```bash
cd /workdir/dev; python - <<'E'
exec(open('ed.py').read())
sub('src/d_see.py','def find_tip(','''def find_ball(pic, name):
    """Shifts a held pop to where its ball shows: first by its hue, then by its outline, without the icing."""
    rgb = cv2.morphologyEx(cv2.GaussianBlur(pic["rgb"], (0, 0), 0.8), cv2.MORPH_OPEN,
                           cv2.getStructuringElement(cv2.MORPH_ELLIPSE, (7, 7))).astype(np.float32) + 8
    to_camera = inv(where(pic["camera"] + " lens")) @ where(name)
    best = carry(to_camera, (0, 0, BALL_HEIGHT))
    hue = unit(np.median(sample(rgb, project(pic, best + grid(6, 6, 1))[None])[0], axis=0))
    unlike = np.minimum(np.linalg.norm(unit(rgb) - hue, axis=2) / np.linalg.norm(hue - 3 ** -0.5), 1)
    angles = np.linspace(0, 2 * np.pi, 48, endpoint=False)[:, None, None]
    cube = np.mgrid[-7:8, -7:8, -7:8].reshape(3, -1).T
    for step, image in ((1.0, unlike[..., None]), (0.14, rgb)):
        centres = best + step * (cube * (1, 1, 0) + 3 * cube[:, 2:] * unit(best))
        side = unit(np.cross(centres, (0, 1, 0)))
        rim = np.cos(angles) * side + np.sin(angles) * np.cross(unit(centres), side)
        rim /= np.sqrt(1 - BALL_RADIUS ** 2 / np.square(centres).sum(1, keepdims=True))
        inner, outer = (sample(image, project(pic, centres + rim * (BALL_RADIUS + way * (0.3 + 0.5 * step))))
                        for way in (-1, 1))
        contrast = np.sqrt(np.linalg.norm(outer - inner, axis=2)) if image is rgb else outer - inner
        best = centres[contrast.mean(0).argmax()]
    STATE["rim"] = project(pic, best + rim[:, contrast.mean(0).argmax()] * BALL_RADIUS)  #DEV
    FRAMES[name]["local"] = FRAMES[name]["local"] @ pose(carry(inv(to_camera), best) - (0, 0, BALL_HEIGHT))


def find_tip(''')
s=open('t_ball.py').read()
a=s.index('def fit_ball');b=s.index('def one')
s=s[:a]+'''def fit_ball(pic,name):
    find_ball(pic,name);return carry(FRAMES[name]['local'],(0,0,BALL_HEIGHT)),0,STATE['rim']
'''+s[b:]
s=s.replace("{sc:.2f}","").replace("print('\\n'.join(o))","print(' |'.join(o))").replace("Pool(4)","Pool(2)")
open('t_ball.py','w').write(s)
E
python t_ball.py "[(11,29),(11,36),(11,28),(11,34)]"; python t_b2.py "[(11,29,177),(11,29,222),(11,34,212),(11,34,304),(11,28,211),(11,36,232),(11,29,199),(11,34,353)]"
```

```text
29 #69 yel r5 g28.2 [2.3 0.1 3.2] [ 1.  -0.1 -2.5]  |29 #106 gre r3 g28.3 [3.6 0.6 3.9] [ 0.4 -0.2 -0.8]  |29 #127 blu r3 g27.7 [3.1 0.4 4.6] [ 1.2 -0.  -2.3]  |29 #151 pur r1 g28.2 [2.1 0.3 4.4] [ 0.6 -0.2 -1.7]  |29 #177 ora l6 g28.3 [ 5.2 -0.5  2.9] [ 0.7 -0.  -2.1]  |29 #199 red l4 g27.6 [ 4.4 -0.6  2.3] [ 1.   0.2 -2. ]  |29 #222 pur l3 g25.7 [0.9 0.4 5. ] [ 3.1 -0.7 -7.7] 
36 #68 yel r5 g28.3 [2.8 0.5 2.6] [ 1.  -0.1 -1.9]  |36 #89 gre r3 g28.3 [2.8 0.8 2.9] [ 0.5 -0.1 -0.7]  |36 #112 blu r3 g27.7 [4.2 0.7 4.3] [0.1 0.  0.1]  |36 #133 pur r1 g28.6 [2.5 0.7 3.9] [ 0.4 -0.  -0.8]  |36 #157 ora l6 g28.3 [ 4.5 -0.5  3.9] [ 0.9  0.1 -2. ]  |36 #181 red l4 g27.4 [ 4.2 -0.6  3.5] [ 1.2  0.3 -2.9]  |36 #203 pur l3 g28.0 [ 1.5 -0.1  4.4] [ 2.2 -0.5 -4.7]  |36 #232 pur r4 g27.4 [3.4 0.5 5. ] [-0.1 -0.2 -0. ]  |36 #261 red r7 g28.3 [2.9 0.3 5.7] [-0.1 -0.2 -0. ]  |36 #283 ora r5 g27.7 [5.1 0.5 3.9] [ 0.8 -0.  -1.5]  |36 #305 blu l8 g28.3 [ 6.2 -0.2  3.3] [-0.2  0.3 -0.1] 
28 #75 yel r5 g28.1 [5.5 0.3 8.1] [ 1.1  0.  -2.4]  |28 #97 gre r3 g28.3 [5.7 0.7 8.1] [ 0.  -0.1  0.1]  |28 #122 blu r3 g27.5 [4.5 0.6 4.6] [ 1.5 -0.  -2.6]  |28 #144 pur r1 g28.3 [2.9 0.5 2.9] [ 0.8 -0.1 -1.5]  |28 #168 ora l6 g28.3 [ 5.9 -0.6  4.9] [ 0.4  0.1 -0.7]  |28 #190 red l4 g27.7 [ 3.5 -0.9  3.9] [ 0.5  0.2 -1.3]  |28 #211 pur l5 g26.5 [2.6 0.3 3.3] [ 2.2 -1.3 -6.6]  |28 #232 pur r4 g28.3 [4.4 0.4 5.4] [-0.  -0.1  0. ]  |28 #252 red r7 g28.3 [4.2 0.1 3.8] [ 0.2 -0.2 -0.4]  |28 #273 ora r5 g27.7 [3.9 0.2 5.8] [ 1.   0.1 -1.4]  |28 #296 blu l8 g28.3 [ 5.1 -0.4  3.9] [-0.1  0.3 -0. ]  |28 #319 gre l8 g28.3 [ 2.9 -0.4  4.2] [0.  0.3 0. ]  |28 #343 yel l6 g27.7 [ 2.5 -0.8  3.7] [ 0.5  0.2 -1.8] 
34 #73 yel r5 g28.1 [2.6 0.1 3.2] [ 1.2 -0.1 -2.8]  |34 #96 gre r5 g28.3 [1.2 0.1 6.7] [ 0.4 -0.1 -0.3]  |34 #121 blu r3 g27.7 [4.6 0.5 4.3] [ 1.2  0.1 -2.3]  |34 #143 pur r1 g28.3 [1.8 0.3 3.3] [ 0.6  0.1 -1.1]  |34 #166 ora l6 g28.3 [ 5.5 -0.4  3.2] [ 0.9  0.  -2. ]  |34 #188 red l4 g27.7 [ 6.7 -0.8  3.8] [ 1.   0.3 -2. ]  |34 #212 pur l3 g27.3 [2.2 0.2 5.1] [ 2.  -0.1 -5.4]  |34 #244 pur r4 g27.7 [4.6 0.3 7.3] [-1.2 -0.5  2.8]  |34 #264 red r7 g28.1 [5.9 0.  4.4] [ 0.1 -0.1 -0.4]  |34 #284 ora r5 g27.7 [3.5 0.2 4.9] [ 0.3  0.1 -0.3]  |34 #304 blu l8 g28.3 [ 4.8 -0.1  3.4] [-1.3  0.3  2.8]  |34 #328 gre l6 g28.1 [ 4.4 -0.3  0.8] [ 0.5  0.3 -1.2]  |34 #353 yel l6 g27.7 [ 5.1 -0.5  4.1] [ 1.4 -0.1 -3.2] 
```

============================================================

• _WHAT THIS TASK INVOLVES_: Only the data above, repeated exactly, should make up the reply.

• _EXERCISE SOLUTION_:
```bash
cd /workdir/dev; python - <<'E'
exec(open('ed.py').read())
sub('src/d_see.py','def find_tip(','''def find_ball(pic, name):
    """Shifts a held pop to where its ball shows: first by its hue, then by its outline, without the icing."""
    rgb = cv2.morphologyEx(cv2.GaussianBlur(pic["rgb"], (0, 0), 0.8), cv2.MORPH_OPEN,
                           cv2.getStructuringElement(cv2.MORPH_ELLIPSE, (7, 7))).astype(np.float32) + 8
    to_camera = inv(where(pic["camera"] + " lens")) @ where(name)
    best = carry(to_camera, (0, 0, BALL_HEIGHT))
    hue = unit(np.median(sample(rgb, project(pic, best + grid(6, 6, 1))[None])[0], axis=0))
    unlike = np.minimum(np.linalg.norm(unit(rgb) - hue, axis=2) / np.linalg.norm(hue - 3 ** -0.5), 1)
    angles = np.linspace(0, 2 * np.pi, 48, endpoint=False)[:, None, None]
    cube = np.mgrid[-7:8, -7:8, -7:8].reshape(3, -1).T
    for step, image in ((1.0, unlike[..., None]), (0.14, rgb)):
        centres = best + step * (cube * (1, 1, 0) + 3 * cube[:, 2:] * unit(best))
        side = unit(np.cross(centres, (0, 1, 0)))
        rim = np.cos(angles) * side + np.sin(angles) * np.cross(unit(centres), side)
        rim /= np.sqrt(1 - BALL_RADIUS ** 2 / np.square(centres).sum(1, keepdims=True))
        inner, outer = (sample(image, project(pic, centres + rim * (BALL_RADIUS + way * (0.3 + 0.5 * step))))
                        for way in (-1, 1))
        contrast = np.sqrt(np.linalg.norm(outer - inner, axis=2)) if image is rgb else outer - inner
        best = centres[contrast.mean(0).argmax()]
    STATE["rim"] = project(pic, best + rim[:, contrast.mean(0).argmax()] * BALL_RADIUS)  #DEV
    FRAMES[name]["local"] = FRAMES[name]["local"] @ pose(carry(inv(to_camera), best) - (0, 0, BALL_HEIGHT))


def find_tip(''')
s=open('t_ball.py').read()
a=s.index('def fit_ball');b=s.index('def one')
s=s[:a]+'''def fit_ball(pic,name):
    find_ball(pic,name);return carry(FRAMES[name]['local'],(0,0,BALL_HEIGHT)),0,STATE['rim']
'''+s[b:]
s=s.replace("{sc:.2f}","").replace("print('\\n'.join(o))","print(' |'.join(o))").replace("Pool(4)","Pool(2)")
open('t_ball.py','w').write(s)
E
python t_ball.py "[(11,29),(11,36),(11,28),(11,34)]"; python t_b2.py "[(11,29,177),(11,29,222),(11,34,212),(11,34,304),(11,28,211),(11,36,232),(11,29,199),(11,34,353)]"
```

```text
29 #69 yel r5 g28.2 [2.3 0.1 3.2] [ 1.  -0.1 -2.5]  |29 #106 gre r3 g28.3 [3.6 0.6 3.9] [ 0.4 -0.2 -0.8]  |29 #127 blu r3 g27.7 [3.1 0.4 4.6] [ 1.2 -0.  -2.3]  |29 #151 pur r1 g28.2 [2.1 0.3 4.4] [ 0.6 -0.2 -1.7]  |29 #177 ora l6 g28.3 [ 5.2 -0.5  2.9] [ 0.7 -0.  -2.1]  |29 #199 red l4 g27.6 [ 4.4 -0.6  2.3] [ 1.   0.2 -2. ]  |29 #222 pur l3 g25.7 [0.9 0.4 5. ] [ 3.1 -0.7 -7.7] 
36 #68 yel r5 g28.3 [2.8 0.5 2.6] [ 1.  -0.1 -1.9]  |36 #89 gre r3 g28.3 [2.8 0.8 2.9] [ 0.5 -0.1 -0.7]  |36 #112 blu r3 g27.7 [4.2 0.7 4.3] [0.1 0.  0.1]  |36 #133 pur r1 g28.6 [2.5 0.7 3.9] [ 0.4 -0.  -0.8]  |36 #157 ora l6 g28.3 [ 4.5 -0.5  3.9] [ 0.9  0.1 -2. ]  |36 #181 red l4 g27.4 [ 4.2 -0.6  3.5] [ 1.2  0.3 -2.9]  |36 #203 pur l3 g28.0 [ 1.5 -0.1  4.4] [ 2.2 -0.5 -4.7]  |36 #232 pur r4 g27.4 [3.4 0.5 5. ] [-0.1 -0.2 -0. ]  |36 #261 red r7 g28.3 [2.9 0.3 5.7] [-0.1 -0.2 -0. ]  |36 #283 ora r5 g27.7 [5.1 0.5 3.9] [ 0.8 -0.  -1.5]  |36 #305 blu l8 g28.3 [ 6.2 -0.2  3.3] [-0.2  0.3 -0.1] 
28 #75 yel r5 g28.1 [5.5 0.3 8.1] [ 1.1  0.  -2.4]  |28 #97 gre r3 g28.3 [5.7 0.7 8.1] [ 0.  -0.1  0.1]  |28 #122 blu r3 g27.5 [4.5 0.6 4.6] [ 1.5 -0.  -2.6]  |28 #144 pur r1 g28.3 [2.9 0.5 2.9] [ 0.8 -0.1 -1.5]  |28 #168 ora l6 g28.3 [ 5.9 -0.6  4.9] [ 0.4  0.1 -0.7]  |28 #190 red l4 g27.7 [ 3.5 -0.9  3.9] [ 0.5  0.2 -1.3]  |28 #211 pur l5 g26.5 [2.6 0.3 3.3] [ 2.2 -1.3 -6.6]  |28 #232 pur r4 g28.3 [4.4 0.4 5.4] [-0.  -0.1  0. ]  |28 #252 red r7 g28.3 [4.2 0.1 3.8] [ 0.2 -0.2 -0.4]  |28 #273 ora r5 g27.7 [3.9 0.2 5.8] [ 1.   0.1 -1.4]  |28 #296 blu l8 g28.3 [ 5.1 -0.4  3.9] [-0.1  0.3 -0. ]  |28 #319 gre l8 g28.3 [ 2.9 -0.4  4.2] [0.  0.3 0. ]  |28 #343 yel l6 g27.7 [ 2.5 -0.8  3.7] [ 0.5  0.2 -1.8] 
34 #73 yel r5 g28.1 [2.6 0.1 3.2] [ 1.2 -0.1 -2.8]  |34 #96 gre r5 g28.3 [1.2 0.1 6.7] [ 0.4 -0.1 -0.3]  |34 #121 blu r3 g27.7 [4.6 0.5 4.3] [ 1.2  0.1 -2.3]  |34 #143 pur r1 g28.3 [1.8 0.3 3.3] [ 0.6  0.1 -1.1]  |34 #166 ora l6 g28.3 [ 5.5 -0.4  3.2] [ 0.9  0.  -2. ]  |34 #188 red l4 g27.7 [ 6.7 -0.8  3.8] [ 1.   0.3 -2. ]  |34 #212 pur l3 g27.3 [2.2 0.2 5.1] [ 2.  -0.1 -5.4]  |34 #244 pur r4 g27.7 [4.6 0.3 7.3] [-1.2 -0.5  2.8]  |34 #264 red r7 g28.1 [5.9 0.  4.4] [ 0.1 -0.1 -0.4]  |34 #284 ora r5 g27.7 [3.5 0.2 4.9] [ 0.3  0.1 -0.3]  |34 #304 blu l8 g28.3 [ 4.8 -0.1  3.4] [-1.3  0.3  2.8]  |34 #328 gre l6 g28.1 [ 4.4 -0.3  0.8] [ 0.5  0.3 -1.2]  |34 #353 yel l6 g27.7 [ 5.1 -0.5  4.1] [ 1.4 -0.1 -3.2] 
```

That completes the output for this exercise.